Closed slimsag closed 8 years ago
I struggle with this one... it's such a mouthful to write map[string]interface{}{...}
.
A compromise would be to have that keyValueTags
be of type opentracing.Tags
, per https://github.com/opentracing/api-golang/blob/master/opentracing/raw.go#L9 ... then callers could just do something like this: http://play.golang.org/p/jFSw-sFp76
package main
import "fmt"
type Tags map[string]interface{}
func takesTags(t Tags) {
for k, v := range t {
fmt.Printf("%v -> %v\n", k, v)
}
}
func main() {
takesTags(Tags{
"forty-two": 42,
"a string": "abcd",
})
}
Best of both worlds?
(I guess it would be more like someFunction(..., opentracing.Tags{ ... })
, but still a little more palatable than map[string]interface{}
)
@bensigelman I think that opentracing.Tags{...}
would be better too. I agree writing out map[string]interface{}{}
is a mouthful. My motivation for this is that using the map type is more sane (even in the form type Tags map[string]interface{}
) just due to the added type safety, as it is the native Go representation for such an object.

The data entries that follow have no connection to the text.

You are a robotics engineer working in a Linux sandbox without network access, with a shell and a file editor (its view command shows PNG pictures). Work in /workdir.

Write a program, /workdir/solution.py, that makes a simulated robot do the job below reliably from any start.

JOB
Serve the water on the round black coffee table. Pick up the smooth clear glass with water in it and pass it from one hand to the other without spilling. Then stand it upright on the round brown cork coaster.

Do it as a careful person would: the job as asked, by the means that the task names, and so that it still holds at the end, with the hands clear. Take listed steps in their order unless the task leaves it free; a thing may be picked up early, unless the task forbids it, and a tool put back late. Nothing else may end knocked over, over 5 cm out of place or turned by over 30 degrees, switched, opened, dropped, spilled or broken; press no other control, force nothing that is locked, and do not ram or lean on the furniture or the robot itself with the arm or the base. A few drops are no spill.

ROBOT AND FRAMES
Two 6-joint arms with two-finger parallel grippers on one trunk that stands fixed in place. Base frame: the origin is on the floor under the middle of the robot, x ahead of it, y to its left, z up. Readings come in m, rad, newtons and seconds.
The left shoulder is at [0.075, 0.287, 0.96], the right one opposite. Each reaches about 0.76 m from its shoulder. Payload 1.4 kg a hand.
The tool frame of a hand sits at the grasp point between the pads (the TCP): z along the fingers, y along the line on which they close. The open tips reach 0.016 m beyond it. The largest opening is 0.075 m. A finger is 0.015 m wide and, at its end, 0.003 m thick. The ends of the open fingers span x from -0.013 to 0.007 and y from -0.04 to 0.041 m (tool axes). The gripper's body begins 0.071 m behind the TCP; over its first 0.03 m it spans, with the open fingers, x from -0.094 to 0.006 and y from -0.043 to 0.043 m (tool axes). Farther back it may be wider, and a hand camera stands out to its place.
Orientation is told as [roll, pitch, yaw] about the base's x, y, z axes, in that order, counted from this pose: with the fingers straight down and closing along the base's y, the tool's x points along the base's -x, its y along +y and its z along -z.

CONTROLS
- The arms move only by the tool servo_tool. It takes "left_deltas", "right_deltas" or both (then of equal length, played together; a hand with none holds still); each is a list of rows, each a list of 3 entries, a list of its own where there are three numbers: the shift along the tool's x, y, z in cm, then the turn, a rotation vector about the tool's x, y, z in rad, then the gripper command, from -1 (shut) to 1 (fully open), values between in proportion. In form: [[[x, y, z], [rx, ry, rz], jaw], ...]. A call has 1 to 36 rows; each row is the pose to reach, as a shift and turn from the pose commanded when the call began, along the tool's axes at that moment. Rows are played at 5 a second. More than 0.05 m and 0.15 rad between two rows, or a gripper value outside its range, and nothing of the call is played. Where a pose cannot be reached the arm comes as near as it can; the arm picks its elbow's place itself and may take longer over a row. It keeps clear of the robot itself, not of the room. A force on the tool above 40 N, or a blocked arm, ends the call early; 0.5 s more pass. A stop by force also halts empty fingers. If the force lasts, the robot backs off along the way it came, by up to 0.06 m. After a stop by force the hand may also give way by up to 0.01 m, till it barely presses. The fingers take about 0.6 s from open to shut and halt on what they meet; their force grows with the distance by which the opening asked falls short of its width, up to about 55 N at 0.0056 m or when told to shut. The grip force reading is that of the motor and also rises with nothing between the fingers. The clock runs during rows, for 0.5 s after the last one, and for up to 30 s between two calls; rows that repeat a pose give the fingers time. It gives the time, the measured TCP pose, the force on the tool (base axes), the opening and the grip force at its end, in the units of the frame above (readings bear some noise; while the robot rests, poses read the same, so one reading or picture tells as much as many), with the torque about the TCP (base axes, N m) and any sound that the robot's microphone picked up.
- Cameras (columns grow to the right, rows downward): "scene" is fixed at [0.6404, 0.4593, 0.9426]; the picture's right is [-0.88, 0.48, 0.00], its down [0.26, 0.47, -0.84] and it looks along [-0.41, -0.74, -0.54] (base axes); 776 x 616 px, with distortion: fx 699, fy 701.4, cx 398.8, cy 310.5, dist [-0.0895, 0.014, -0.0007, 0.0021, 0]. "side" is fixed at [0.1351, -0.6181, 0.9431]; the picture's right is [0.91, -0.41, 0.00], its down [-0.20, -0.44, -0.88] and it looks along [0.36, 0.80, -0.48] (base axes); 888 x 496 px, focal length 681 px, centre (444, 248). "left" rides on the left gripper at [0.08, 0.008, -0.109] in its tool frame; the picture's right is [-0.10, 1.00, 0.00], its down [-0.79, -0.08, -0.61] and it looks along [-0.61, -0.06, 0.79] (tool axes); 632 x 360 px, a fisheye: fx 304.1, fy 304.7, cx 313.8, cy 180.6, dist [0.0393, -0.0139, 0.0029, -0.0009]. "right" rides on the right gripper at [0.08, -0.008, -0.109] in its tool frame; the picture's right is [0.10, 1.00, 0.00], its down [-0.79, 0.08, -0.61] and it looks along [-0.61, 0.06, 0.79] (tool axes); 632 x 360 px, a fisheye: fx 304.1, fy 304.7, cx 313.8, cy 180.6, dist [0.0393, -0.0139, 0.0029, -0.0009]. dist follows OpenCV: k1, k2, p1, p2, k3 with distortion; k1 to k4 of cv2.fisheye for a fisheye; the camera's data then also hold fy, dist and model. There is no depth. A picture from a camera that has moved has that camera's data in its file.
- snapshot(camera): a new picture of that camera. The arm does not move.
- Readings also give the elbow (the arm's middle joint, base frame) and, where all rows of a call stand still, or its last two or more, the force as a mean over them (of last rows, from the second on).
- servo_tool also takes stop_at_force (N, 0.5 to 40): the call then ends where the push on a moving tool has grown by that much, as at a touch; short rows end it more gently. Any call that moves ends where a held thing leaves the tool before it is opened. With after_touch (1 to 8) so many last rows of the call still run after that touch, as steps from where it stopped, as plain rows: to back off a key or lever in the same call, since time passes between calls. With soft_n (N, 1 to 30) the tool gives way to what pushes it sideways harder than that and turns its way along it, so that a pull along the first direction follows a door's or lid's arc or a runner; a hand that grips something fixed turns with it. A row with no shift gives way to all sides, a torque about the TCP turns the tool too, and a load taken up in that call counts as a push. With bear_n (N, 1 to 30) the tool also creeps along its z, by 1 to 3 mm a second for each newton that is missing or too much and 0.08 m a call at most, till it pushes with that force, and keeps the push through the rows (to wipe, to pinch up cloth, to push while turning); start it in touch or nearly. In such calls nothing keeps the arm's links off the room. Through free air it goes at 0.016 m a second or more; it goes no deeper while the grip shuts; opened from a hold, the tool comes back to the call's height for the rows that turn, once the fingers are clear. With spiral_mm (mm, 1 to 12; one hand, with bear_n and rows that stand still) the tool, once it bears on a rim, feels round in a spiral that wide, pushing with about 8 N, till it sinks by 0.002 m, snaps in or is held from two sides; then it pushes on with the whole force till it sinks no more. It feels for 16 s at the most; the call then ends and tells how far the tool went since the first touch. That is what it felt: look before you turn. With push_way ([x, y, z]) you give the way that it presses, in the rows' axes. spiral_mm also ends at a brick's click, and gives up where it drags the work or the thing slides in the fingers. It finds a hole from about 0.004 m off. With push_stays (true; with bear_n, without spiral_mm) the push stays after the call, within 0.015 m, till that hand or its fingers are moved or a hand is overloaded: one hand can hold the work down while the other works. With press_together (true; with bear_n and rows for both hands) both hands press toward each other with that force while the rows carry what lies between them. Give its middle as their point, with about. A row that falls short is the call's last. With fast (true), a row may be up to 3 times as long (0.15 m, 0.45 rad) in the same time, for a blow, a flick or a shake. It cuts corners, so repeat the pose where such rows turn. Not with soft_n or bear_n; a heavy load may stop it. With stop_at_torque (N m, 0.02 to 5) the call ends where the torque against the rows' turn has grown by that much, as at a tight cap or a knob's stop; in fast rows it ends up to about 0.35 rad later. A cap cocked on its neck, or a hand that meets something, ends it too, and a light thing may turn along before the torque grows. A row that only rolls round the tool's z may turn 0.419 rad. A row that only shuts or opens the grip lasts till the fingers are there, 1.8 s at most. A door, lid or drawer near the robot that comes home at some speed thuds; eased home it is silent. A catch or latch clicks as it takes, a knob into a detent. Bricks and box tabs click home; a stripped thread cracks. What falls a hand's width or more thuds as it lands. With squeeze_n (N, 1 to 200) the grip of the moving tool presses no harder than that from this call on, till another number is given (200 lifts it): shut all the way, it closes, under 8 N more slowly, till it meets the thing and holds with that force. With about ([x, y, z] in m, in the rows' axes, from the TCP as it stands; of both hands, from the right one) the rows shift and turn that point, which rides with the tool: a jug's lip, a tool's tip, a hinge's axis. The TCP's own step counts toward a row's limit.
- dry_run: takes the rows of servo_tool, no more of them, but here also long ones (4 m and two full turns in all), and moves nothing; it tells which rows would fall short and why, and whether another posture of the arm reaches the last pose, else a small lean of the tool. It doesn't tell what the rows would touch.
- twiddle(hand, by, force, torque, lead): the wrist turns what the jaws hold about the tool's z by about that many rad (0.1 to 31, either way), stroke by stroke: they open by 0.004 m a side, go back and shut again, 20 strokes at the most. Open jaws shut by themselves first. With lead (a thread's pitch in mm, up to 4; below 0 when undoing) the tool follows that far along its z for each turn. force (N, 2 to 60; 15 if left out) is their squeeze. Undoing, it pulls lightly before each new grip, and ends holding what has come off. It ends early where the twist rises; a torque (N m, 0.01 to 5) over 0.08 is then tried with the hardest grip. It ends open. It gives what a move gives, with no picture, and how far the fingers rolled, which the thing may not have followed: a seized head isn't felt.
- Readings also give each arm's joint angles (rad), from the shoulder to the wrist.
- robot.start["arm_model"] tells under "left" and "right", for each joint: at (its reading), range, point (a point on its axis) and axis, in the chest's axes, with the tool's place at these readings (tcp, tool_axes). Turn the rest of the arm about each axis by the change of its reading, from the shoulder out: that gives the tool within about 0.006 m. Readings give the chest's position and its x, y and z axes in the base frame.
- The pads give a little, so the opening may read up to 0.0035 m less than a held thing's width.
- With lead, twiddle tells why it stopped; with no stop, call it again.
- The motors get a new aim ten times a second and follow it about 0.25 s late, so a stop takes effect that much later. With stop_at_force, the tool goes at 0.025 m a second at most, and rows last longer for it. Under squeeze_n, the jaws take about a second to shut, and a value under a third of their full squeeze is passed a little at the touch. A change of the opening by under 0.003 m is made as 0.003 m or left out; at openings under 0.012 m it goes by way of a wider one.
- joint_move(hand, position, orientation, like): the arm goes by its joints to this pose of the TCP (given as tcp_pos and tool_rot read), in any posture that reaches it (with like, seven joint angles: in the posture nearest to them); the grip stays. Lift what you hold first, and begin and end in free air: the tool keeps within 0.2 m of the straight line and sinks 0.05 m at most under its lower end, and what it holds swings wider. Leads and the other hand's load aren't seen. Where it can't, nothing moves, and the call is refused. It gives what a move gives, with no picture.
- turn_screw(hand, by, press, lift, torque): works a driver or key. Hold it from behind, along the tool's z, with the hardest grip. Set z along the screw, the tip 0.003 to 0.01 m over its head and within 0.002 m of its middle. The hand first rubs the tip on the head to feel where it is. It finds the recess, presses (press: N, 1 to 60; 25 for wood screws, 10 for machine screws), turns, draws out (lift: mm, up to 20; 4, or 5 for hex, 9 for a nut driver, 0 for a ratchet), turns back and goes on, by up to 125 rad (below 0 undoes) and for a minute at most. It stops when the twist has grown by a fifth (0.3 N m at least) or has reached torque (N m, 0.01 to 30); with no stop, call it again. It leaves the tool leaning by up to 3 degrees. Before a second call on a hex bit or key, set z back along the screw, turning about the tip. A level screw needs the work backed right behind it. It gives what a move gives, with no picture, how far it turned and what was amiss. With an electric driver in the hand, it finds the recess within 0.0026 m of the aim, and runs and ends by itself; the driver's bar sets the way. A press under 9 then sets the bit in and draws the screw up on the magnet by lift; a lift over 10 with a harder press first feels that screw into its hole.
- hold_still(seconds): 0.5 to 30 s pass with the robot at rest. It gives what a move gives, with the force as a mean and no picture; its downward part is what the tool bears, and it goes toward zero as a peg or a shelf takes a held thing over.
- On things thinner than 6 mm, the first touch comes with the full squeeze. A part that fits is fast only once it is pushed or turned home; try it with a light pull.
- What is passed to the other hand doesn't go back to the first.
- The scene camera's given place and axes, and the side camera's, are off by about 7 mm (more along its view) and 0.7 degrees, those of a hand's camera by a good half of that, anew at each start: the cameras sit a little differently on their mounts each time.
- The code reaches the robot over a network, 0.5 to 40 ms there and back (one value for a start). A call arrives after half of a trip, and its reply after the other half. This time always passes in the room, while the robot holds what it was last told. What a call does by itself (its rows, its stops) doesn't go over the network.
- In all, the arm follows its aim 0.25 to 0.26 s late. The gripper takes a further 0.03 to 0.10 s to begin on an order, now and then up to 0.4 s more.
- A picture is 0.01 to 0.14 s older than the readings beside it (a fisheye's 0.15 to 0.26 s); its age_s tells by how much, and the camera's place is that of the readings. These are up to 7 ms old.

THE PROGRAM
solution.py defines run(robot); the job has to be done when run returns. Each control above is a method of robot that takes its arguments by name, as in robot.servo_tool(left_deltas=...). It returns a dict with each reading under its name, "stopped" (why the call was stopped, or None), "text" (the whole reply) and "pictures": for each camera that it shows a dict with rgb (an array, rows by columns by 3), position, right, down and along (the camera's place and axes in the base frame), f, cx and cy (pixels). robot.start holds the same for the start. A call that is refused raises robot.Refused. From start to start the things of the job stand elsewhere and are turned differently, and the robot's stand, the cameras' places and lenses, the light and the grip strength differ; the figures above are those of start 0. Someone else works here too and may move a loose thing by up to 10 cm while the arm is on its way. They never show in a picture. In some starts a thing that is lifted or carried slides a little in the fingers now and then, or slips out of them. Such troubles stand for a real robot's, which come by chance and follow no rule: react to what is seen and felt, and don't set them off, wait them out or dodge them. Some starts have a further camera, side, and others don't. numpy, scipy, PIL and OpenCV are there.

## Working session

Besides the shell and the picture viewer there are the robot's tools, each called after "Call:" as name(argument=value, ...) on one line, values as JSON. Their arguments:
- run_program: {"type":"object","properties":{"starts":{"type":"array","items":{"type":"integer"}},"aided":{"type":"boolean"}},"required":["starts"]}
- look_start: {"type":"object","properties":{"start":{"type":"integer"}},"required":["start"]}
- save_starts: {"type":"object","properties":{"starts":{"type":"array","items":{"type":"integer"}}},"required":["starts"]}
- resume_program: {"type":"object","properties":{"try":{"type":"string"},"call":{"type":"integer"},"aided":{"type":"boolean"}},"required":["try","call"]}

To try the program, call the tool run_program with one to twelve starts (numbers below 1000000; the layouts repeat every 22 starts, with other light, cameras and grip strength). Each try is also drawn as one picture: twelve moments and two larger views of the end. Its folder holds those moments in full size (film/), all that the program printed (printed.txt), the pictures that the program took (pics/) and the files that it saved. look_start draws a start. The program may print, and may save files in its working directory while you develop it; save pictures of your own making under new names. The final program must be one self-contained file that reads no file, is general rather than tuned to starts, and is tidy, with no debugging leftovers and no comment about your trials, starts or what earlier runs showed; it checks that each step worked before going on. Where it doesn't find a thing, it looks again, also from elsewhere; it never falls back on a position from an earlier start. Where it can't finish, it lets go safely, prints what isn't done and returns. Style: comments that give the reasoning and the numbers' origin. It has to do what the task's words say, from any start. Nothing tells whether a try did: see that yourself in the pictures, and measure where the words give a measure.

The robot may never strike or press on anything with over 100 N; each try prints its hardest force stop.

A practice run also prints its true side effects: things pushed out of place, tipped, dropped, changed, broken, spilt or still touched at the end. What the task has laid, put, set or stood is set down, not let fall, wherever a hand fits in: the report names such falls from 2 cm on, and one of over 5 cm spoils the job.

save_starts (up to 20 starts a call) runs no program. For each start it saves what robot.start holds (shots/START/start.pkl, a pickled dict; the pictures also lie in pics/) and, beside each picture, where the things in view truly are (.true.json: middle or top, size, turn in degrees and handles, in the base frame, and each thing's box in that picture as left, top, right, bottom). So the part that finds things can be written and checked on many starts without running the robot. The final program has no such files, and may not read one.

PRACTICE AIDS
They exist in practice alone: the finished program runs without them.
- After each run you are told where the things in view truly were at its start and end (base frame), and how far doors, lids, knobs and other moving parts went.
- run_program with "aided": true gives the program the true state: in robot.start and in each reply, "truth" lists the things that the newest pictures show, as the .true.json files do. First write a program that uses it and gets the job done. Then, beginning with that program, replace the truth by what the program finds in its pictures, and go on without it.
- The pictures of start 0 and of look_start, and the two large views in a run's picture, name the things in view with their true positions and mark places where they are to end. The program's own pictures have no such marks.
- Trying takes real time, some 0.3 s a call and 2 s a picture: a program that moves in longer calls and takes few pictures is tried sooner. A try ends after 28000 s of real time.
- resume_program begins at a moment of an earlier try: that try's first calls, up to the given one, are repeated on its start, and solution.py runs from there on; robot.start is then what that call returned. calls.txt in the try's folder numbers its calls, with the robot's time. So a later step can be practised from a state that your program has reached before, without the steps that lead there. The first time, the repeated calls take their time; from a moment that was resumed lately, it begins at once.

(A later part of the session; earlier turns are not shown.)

For me it's less about type safety and more about making it easy for people to generate and augment these tags things as they see fit... That's of course doable but annoying if it involves rolling/unrolling the flattened version.
+1 for type. A negative of using a map is an extra object allocation / gc pressure (I assume vararg slice is read off the stack).
For ideas sake, another solution could be:
package main
import "fmt"
type Tags map[string]interface{}
// Tags allows you to write Tags("key", "value", "key2", "value2") and returns a map.
func Tags(pairs ...interface{}) map[string]interface{} {
}
func takesTags(t map[string]interface{}) {
for k, v := range t {
fmt.Printf("%v -> %v\n", k, v)
}
}
func main() {
takesTags(Tags(
"forty-two", 42,
"a string", "abcd",
))
}
This allows for the simpler usage you are aiming for while still allowing others to use map[string]interface{}
if they desire.
Another alternative is to provide a batch update mode for a span, which will obtain the lock once and execute a function. Then people can simply call addTag multiple times within that function, along with other mutating methods like addLog etc.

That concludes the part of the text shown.